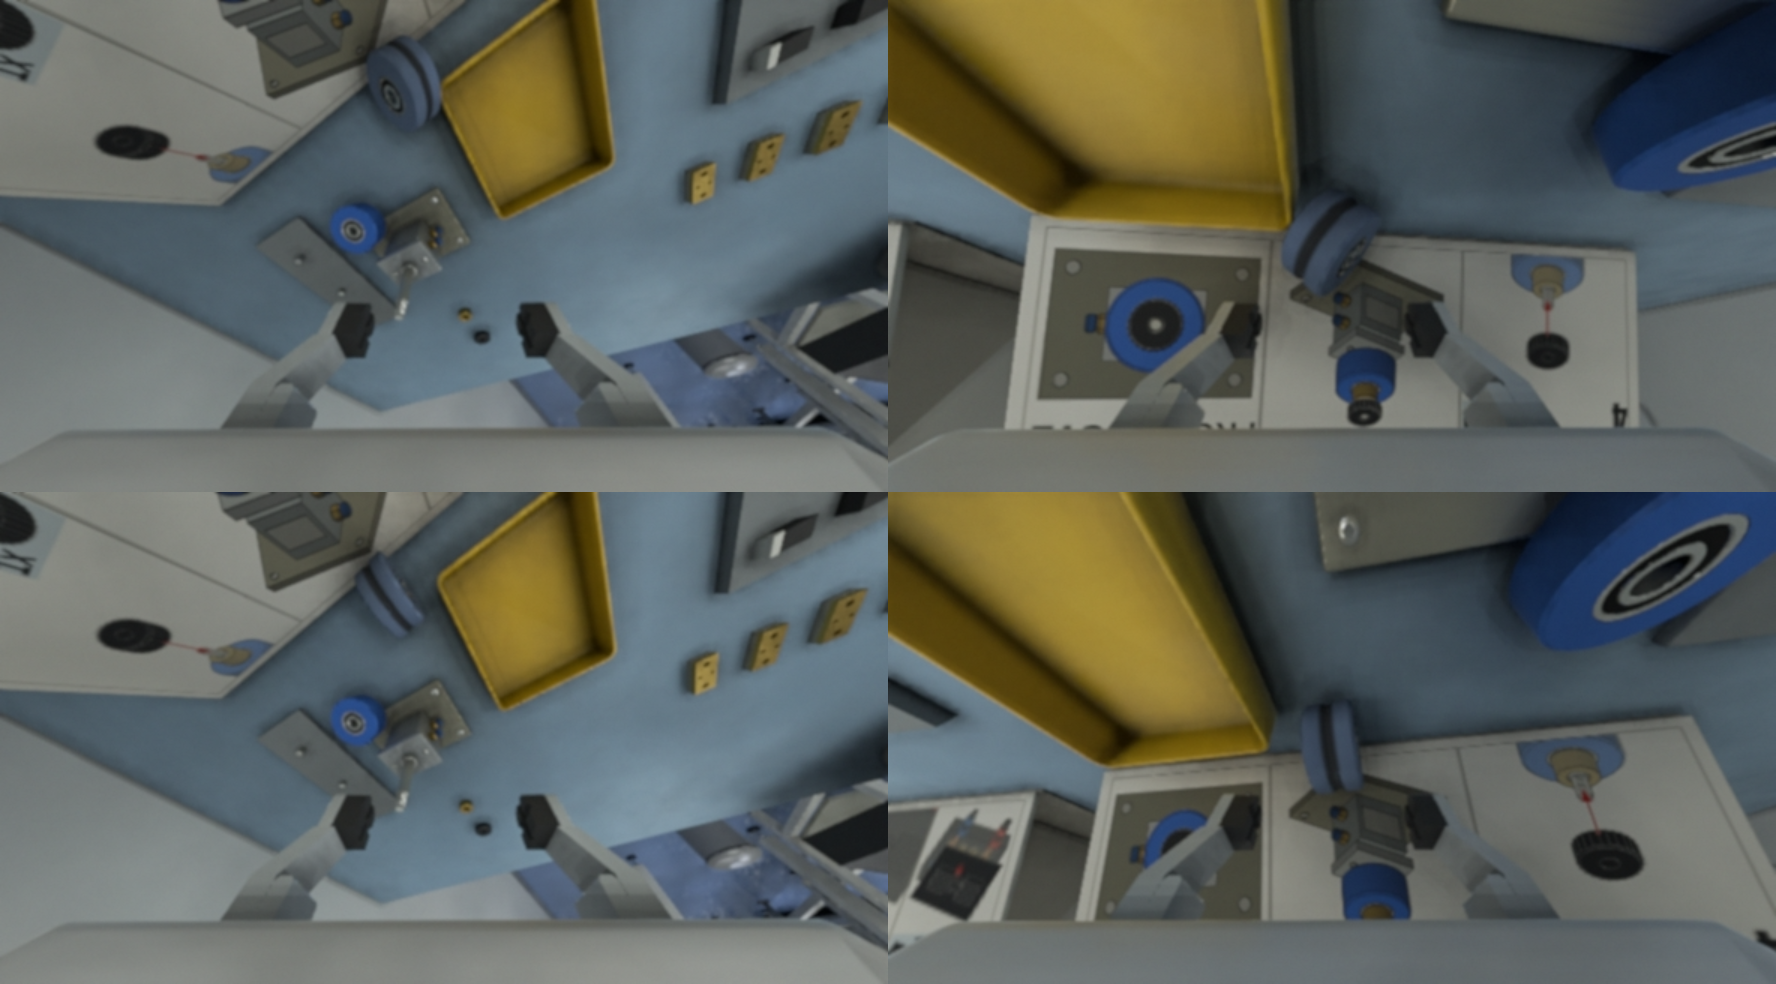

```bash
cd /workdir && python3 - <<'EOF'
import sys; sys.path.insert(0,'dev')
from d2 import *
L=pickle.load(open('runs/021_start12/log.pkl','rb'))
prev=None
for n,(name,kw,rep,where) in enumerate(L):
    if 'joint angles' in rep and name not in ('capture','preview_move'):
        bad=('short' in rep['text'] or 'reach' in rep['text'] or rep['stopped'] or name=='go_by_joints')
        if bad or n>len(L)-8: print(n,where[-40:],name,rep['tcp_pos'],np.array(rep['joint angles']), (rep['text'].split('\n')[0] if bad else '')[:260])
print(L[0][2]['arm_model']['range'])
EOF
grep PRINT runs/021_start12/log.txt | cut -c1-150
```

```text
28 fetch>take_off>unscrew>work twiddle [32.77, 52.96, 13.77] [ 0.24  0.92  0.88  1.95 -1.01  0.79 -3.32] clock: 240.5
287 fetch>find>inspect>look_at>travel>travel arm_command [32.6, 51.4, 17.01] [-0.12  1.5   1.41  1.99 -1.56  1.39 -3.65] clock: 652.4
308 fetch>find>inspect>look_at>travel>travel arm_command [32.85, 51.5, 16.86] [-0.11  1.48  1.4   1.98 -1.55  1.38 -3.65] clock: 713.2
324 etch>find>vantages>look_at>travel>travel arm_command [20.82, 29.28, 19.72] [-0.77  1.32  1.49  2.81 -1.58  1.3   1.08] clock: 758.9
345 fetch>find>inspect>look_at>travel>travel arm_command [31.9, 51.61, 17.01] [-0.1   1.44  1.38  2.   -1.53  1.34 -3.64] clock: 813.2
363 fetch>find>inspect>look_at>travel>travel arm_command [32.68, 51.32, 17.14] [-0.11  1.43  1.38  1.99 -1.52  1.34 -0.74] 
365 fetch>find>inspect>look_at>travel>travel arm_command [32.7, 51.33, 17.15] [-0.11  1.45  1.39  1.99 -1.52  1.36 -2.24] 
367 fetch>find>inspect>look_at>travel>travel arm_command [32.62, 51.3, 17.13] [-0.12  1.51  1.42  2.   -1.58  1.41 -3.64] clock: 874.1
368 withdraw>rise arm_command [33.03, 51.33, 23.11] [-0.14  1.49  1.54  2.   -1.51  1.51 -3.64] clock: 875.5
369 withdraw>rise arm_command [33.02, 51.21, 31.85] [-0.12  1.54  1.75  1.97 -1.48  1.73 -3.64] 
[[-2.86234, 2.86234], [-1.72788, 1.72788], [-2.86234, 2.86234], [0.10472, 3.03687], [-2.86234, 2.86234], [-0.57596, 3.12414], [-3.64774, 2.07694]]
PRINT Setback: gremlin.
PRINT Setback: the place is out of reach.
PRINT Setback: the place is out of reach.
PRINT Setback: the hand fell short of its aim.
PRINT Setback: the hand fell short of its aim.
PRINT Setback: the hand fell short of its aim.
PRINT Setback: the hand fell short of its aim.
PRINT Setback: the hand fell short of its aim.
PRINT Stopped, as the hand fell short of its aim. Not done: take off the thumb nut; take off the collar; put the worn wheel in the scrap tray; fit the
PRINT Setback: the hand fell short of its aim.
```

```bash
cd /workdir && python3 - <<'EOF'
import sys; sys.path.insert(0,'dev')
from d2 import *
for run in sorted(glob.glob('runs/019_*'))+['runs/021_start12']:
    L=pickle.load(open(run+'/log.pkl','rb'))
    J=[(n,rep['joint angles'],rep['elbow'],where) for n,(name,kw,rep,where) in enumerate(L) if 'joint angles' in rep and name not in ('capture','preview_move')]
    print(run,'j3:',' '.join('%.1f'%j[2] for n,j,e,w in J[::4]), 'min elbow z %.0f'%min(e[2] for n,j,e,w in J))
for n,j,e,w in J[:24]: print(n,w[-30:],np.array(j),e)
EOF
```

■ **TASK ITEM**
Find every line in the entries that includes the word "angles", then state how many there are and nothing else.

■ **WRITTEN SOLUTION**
3